Kid Talk With An Old Geezer
We live in a world where we are constantly coming up with things that will afford more protection from everyday life for this nation's children.
That said … My confusion heightens. Please stay tuned.
Back in the day there were hundreds of young children dying from a mysterious cause. Someone with a lot more knowledge of chemistry and doctor stuff than I, discovered that lead, when infused into ones body isn't a very good thing. Especially for the young. And from whence came the lead?
In the paint found on nearly every crib, bassinet and baby bed, and on the walls of every nursery in the country. This discovery led to lead free paint which led to a law prohibiting lead free paint which saved lots of young lives.
Back in the day when almost any one could open a pill bottle with one eye tied behind their back, there were numerous or more child deaths from drug overdoses when “little Billy” broke into mommie's stash of Valium and quickly doffed the lid and sampled the contents.
This discovery led to laws requiring “child-proof” caps on all prescription drug vials and bottles, which led to a dramatic drop in accidental childhood over-doses.
(At my advanced age I sometimes find these “child-proof” bottles to be quite “geezer proof,” as well).
Toy manufacturers are constantly under a barrage of government laws and regulations regarding the safety of their products in regards to the young folks who will be the end users. No lead painted toys and nothing removable small enough for a small child to swallow. i.e. buttons for eyes on a teddy bear.
Every movie and TV program has to include a disclaimer that “the following content may not be appropriate for anyone under 13 years old.” We're protecting these kids from stuff they can view every night on the NBC Nightly News!

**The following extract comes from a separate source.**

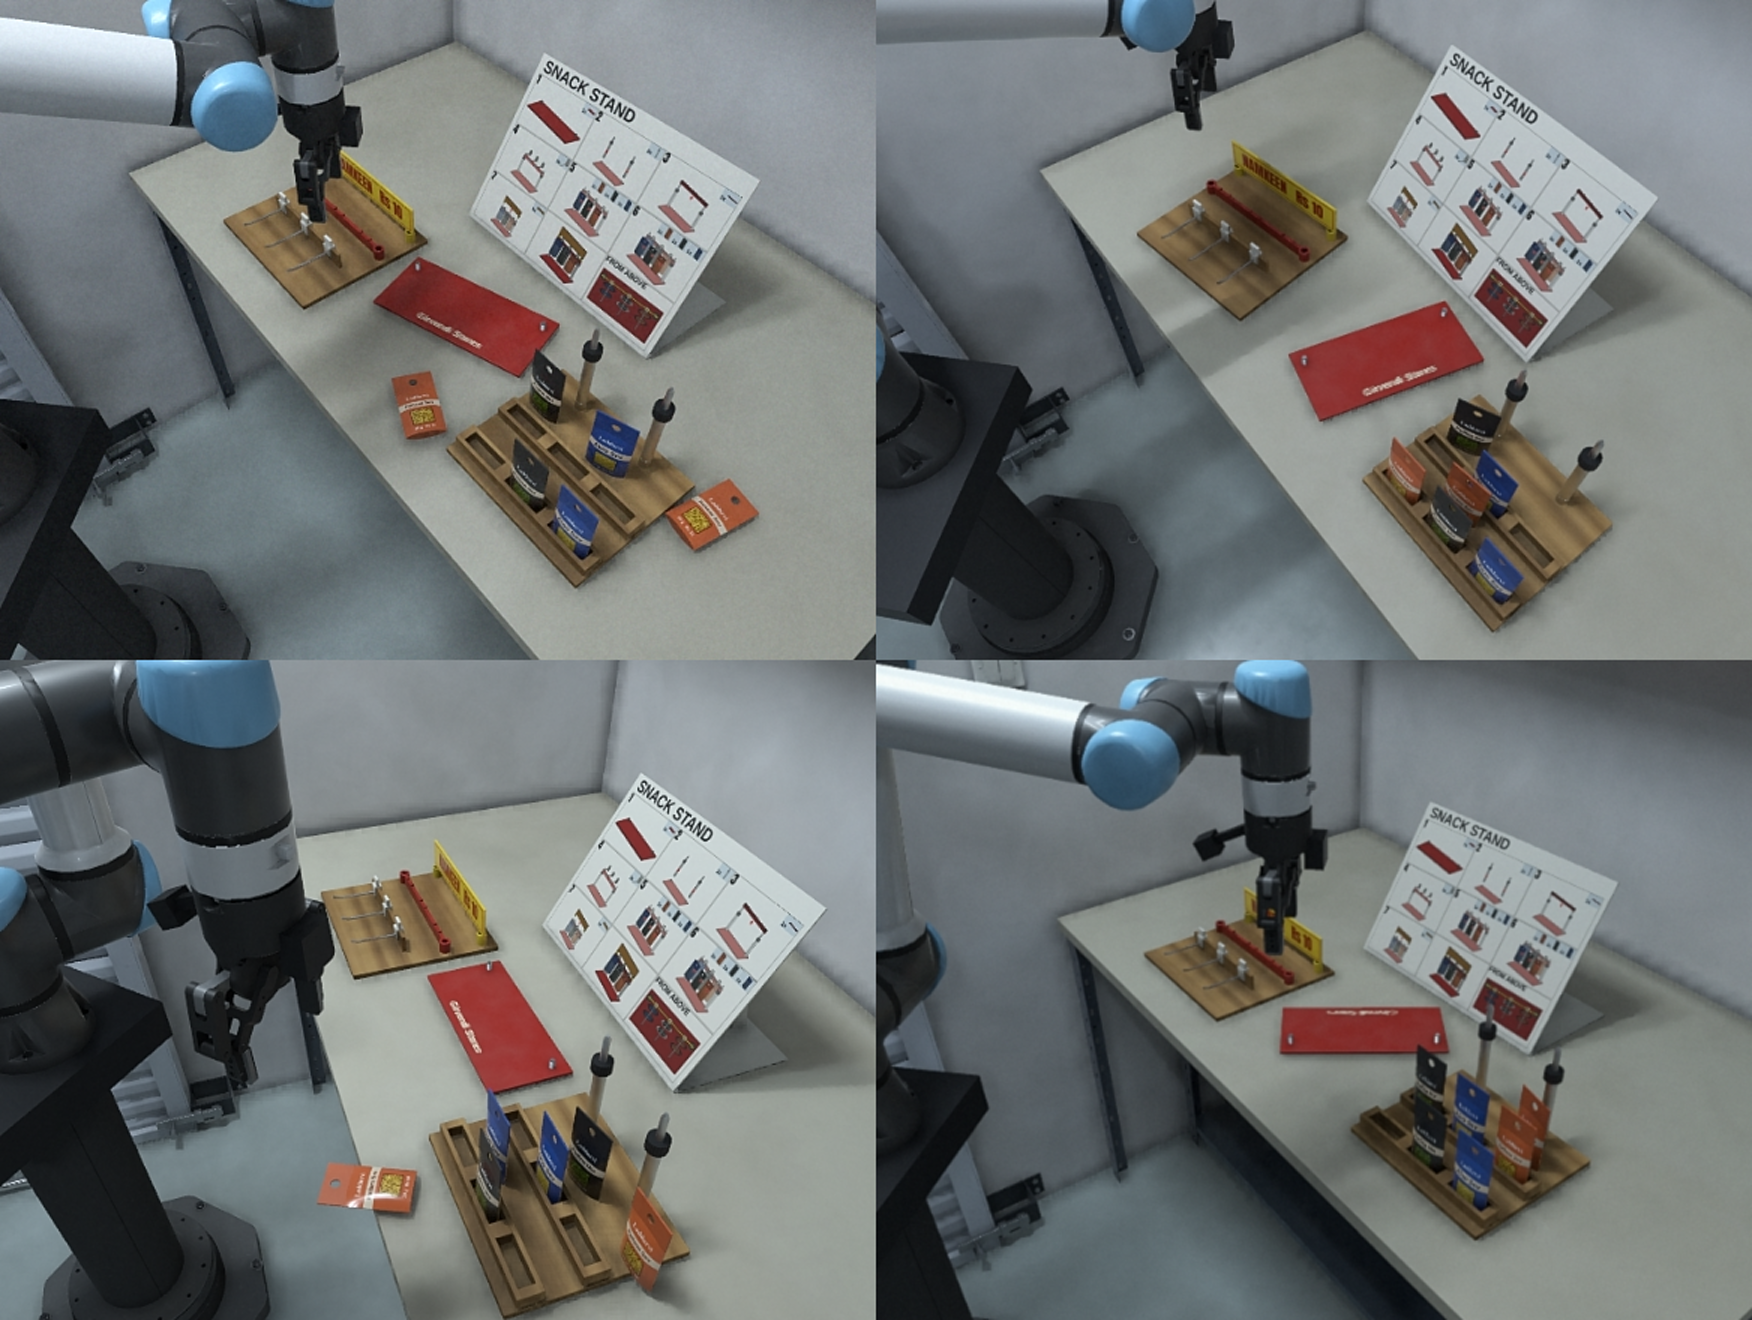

Then there's the seatbelt regulations and car seat laws. There must be 500 pages of law describing the usage of seat belts and car seats for our young citizens.
There's even a law from way back that states a cartoon character – such as Mickey Mouse, Donald Duck and all the others that get depicted with hands – can only have three fingers and a thumb on each hand. I guess this protects the young from thinking that a mouse is similar to a human in some degree.
And to protect the young from violence the Coyote can no longer fall a thousand feet into the canyon and have a box of explosives from the TNT Explosives Co. fall on him and smash him to smithereens while the Roadrunner says “Beep, Beep” and smokes off into the sunset. (And Coyote appears unscathed in the very next scene.) This would somehow desensitize death to the young mind.
With all the things we strive to do, daily, to protect our young children, the myriad laws and regulations written for the sole purpose of protecting the young from physical and mental injury my confusion is this.
Why are 6-year-old children playing football?
That's it for now folks. Thanks for listening.